Steinhoff, a talented director, and his writers present the boy as torn between communist and fascist alternatives. Ironically, the film is tragic viewed from either a Nazi or anti-fascist perspective, although from the Third Reich point of view the boy’s fate is to be regarded as a noble sacrifice and a martyrdom to the anti-communist cause. Curiously, too, the young Nazis and their leaders seem caricatures, rigid and near-hysterical, although that could scarcely have been Steinhoff’s intentions.

Wednesday brings (again in the Dorothy Collins Brown Auditorium at 8) “Jew Suss” (1934) and “Jud Suss” (1940), two extraordinarily different adaptations of the 1925 Lion Feuchtwanger novel, set in the 18th Century.

The first, also known as “Power,” is a British production starring Conrad Veidt in the title role as a clever and ambitious Jew who becomes financial adviser to the high-living, spendthrift Karl Alexander (Frank Vosper), Duke of Wurtemberg. Veidt is marvelous as the reflective Josef Suss Oppenheimer undone by ambition and the profligate evil of his mentor.

In the Nazi version, directed by Veit Harlan, the situation is reversed: it is Jud Suss (Ferdinand Marian) who wickedly undermines the foolish and self-indulgent Karl Alexander (Heinrich George) and becomes a symbol calling for the need to rid Germany of all Jews.
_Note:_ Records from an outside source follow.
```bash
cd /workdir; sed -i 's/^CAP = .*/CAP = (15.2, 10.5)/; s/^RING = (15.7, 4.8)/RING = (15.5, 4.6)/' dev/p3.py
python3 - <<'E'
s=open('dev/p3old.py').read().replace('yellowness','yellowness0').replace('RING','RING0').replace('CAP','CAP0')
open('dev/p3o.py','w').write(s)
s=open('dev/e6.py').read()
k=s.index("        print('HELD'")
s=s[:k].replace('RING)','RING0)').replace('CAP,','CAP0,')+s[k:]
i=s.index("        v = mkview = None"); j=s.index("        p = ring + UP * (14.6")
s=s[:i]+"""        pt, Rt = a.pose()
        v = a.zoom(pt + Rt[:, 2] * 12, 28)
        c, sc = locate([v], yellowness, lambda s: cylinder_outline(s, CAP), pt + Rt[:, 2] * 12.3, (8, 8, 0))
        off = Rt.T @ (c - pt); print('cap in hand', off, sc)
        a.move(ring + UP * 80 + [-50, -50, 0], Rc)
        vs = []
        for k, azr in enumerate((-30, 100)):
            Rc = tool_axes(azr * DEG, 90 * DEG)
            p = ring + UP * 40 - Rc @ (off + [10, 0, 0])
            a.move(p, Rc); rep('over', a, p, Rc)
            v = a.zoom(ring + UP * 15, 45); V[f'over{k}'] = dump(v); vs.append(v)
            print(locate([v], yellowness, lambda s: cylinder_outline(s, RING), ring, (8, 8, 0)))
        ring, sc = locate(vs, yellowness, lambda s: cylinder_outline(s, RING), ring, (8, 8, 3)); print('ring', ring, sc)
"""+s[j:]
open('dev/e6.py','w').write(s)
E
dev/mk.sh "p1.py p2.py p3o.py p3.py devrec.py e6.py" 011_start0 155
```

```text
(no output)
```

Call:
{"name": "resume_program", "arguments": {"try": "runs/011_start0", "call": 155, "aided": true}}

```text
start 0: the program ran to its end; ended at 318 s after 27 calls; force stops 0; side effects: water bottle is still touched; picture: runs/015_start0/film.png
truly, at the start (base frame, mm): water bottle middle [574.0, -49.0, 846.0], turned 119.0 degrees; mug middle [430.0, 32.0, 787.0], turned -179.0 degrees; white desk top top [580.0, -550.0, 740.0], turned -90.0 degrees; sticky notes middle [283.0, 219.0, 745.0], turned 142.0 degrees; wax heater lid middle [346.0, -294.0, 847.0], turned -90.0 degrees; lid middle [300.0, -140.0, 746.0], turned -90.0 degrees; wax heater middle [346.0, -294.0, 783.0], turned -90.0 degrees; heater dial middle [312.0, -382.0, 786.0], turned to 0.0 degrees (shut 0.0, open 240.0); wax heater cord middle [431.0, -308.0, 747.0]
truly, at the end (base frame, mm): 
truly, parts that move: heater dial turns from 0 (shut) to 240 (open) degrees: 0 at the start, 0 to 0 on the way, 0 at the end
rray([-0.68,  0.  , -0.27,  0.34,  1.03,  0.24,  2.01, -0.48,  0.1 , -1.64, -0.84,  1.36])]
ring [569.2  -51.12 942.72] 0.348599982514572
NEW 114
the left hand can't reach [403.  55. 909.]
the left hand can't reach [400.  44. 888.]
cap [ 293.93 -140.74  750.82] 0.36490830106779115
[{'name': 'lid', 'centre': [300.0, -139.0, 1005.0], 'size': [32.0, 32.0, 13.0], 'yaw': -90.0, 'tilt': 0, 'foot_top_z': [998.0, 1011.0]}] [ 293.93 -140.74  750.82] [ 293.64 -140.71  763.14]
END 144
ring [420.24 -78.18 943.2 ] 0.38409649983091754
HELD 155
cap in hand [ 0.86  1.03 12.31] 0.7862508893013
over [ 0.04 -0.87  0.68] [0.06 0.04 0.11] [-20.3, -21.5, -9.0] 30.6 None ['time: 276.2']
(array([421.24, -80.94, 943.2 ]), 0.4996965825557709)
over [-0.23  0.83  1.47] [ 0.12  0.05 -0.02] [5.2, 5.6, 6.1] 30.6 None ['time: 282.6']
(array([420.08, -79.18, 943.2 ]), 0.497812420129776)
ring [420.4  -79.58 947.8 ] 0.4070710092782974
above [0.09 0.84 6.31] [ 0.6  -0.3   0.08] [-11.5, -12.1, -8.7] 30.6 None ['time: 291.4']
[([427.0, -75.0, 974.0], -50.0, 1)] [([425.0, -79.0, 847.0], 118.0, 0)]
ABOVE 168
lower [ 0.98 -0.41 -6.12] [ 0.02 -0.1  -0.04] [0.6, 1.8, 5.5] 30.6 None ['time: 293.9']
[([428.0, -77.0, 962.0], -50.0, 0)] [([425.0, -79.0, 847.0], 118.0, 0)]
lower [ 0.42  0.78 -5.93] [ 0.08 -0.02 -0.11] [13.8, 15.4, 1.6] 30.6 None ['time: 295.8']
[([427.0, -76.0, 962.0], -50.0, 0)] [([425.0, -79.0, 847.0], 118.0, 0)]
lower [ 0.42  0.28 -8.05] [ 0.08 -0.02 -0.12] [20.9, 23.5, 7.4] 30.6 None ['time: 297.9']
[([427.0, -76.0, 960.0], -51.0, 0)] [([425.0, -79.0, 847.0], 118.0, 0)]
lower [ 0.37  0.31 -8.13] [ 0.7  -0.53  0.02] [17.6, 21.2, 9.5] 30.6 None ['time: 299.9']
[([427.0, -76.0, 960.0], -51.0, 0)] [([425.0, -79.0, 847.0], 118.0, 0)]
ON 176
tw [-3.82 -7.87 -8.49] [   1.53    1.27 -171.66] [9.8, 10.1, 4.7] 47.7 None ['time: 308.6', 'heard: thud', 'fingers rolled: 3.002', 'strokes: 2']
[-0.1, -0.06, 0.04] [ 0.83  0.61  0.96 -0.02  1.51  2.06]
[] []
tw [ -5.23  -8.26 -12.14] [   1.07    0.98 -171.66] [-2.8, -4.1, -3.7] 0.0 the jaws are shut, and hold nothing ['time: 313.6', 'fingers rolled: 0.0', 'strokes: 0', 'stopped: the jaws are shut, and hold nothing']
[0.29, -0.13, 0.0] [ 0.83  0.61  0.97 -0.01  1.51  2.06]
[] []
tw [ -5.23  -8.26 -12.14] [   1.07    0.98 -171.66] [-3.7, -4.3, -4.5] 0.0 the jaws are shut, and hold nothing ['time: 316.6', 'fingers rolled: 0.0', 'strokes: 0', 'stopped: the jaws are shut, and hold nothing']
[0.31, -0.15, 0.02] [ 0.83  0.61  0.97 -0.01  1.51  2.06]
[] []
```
The rabble-rousing, virulently anti-Semitic “Jud Suss” is the most notorious of all Nazi features, yet perversely it is a far better film than “Jew Suss,” which is lethally talky and slow in the manner of most vintage British productions. Both programs will be presented with lectures on propaganda and censorship. For full program: (213) 857-6010.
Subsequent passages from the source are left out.